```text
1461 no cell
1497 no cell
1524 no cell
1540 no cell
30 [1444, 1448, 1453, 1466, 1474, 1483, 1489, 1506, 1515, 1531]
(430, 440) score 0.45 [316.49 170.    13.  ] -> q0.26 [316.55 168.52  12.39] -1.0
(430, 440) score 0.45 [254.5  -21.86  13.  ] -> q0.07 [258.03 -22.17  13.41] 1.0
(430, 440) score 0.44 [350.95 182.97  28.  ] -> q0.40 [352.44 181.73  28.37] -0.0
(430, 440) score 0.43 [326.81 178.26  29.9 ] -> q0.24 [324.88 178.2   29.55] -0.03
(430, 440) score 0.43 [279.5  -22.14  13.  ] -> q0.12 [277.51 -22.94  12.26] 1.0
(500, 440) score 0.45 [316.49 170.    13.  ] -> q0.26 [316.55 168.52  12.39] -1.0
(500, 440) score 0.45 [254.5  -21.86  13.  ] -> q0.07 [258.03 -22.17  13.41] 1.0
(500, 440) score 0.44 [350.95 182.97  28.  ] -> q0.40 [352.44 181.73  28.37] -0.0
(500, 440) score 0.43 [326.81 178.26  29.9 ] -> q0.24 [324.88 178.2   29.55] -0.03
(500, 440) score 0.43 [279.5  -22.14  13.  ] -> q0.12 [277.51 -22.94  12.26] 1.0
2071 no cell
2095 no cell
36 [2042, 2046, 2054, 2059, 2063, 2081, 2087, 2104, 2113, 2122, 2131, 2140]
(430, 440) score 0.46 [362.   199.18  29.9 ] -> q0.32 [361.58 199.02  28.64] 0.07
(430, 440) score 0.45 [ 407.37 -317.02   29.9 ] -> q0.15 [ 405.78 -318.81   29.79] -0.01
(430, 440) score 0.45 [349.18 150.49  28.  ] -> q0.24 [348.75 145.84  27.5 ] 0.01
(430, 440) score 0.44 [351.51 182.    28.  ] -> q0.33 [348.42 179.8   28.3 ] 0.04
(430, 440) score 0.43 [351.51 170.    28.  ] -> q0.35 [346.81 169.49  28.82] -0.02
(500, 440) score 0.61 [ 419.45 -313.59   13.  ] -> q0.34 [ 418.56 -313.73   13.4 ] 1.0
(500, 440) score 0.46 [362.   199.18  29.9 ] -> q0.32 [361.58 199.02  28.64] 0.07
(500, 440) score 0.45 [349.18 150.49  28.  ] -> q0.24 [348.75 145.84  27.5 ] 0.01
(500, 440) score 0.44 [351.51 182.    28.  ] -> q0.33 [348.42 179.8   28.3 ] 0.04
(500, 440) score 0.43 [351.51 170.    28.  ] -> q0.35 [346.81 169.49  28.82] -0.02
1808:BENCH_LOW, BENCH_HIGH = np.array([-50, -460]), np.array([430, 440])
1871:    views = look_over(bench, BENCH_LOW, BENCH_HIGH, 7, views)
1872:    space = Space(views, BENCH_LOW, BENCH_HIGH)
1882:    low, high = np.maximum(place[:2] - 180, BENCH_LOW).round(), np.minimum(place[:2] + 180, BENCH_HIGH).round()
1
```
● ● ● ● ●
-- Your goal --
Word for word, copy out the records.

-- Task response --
```text
1461 no cell
1497 no cell
1524 no cell
1540 no cell
30 [1444, 1448, 1453, 1466, 1474, 1483, 1489, 1506, 1515, 1531]
(430, 440) score 0.45 [316.49 170.    13.  ] -> q0.26 [316.55 168.52  12.39] -1.0
(430, 440) score 0.45 [254.5  -21.86  13.  ] -> q0.07 [258.03 -22.17  13.41] 1.0
(430, 440) score 0.44 [350.95 182.97  28.  ] -> q0.40 [352.44 181.73  28.37] -0.0
(430, 440) score 0.43 [326.81 178.26  29.9 ] -> q0.24 [324.88 178.2   29.55] -0.03
(430, 440) score 0.43 [279.5  -22.14  13.  ] -> q0.12 [277.51 -22.94  12.26] 1.0
(500, 440) score 0.45 [316.49 170.    13.  ] -> q0.26 [316.55 168.52  12.39] -1.0
(500, 440) score 0.45 [254.5  -21.86  13.  ] -> q0.07 [258.03 -22.17  13.41] 1.0
(500, 440) score 0.44 [350.95 182.97  28.  ] -> q0.40 [352.44 181.73  28.37] -0.0
(500, 440) score 0.43 [326.81 178.26  29.9 ] -> q0.24 [324.88 178.2   29.55] -0.03
(500, 440) score 0.43 [279.5  -22.14  13.  ] -> q0.12 [277.51 -22.94  12.26] 1.0
2071 no cell
2095 no cell
36 [2042, 2046, 2054, 2059, 2063, 2081, 2087, 2104, 2113, 2122, 2131, 2140]
(430, 440) score 0.46 [362.   199.18  29.9 ] -> q0.32 [361.58 199.02  28.64] 0.07
(430, 440) score 0.45 [ 407.37 -317.02   29.9 ] -> q0.15 [ 405.78 -318.81   29.79] -0.01
(430, 440) score 0.45 [349.18 150.49  28.  ] -> q0.24 [348.75 145.84  27.5 ] 0.01
(430, 440) score 0.44 [351.51 182.    28.  ] -> q0.33 [348.42 179.8   28.3 ] 0.04
(430, 440) score 0.43 [351.51 170.    28.  ] -> q0.35 [346.81 169.49  28.82] -0.02
(500, 440) score 0.61 [ 419.45 -313.59   13.  ] -> q0.34 [ 418.56 -313.73   13.4 ] 1.0
(500, 440) score 0.46 [362.   199.18  29.9 ] -> q0.32 [361.58 199.02  28.64] 0.07
(500, 440) score 0.45 [349.18 150.49  28.  ] -> q0.24 [348.75 145.84  27.5 ] 0.01
(500, 440) score 0.44 [351.51 182.    28.  ] -> q0.33 [348.42 179.8   28.3 ] 0.04
(500, 440) score 0.43 [351.51 170.    28.  ] -> q0.35 [346.81 169.49  28.82] -0.02
1808:BENCH_LOW, BENCH_HIGH = np.array([-50, -460]), np.array([430, 440])
1871:    views = look_over(bench, BENCH_LOW, BENCH_HIGH, 7, views)
1872:    space = Space(views, BENCH_LOW, BENCH_HIGH)
1882:    low, high = np.maximum(place[:2] - 180, BENCH_LOW).round(), np.minimum(place[:2] + 180, BENCH_HIGH).round()
1
```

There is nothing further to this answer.